The Tanghalang Pambansa (National Theater) is the flagship venue and principal offices of the Cultural Center of the Philippines. Formally called the Theater of Performing Arts, it houses three major performing arts venues; one theater for film screenings; galleries; a museum; and the center's library and archives.

- Tanghalang Nicanor Abelardo (Main Theater)
- Tanghalang Aurelio Tolentino (Little Theater)
- Tanghalang Huseng Batute (Studio Theater)

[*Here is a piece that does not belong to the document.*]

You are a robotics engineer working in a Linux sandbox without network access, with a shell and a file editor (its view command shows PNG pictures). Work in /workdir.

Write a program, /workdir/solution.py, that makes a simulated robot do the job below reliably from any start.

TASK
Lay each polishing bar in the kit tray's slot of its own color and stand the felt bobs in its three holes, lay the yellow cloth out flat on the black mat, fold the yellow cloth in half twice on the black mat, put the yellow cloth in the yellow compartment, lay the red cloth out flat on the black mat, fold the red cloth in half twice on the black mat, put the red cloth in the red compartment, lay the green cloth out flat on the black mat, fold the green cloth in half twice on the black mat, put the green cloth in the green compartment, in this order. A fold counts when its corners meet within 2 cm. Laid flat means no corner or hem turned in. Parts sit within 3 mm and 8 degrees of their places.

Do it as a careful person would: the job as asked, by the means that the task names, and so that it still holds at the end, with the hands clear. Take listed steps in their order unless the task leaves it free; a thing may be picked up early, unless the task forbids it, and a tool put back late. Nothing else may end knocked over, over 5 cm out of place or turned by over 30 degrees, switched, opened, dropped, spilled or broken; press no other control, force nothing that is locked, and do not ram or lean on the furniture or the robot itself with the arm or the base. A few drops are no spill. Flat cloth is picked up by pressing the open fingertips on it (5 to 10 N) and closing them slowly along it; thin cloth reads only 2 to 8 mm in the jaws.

Designed by National Artist for Architecture Leandro Locsin, its design was based and expanded upon the unconstructed Philippine-American Friendship Center. The Tanghalan is a primary example of the architect's signature style known as the floating volume, a trait which can be seen in structures indigenous to the Philippines such as the nipa hut. Being a work of a National Artist, the brutalist structure is qualified to be an important cultural landmark as stipulated in Republic Act No. 10066.

===Tanghalang Francisco Balagtas===

The Tanghalang Francisco Balagtas, more commonly known by its original name of Folk Arts Theater, is a covered proscenium amphitheater where popular concerts are staged. It has a seating capacity of 8,458 in 10 sections. The building was originally built to seat an audience of 10,000 and was commissioned by then First Lady Imelda Marcos in 1974 for the Miss Universe Pageant, which was to be held in Manila. The theater was built in record time of seventy-seven days in time for the pageant and was designed by Leandro V. Locsin.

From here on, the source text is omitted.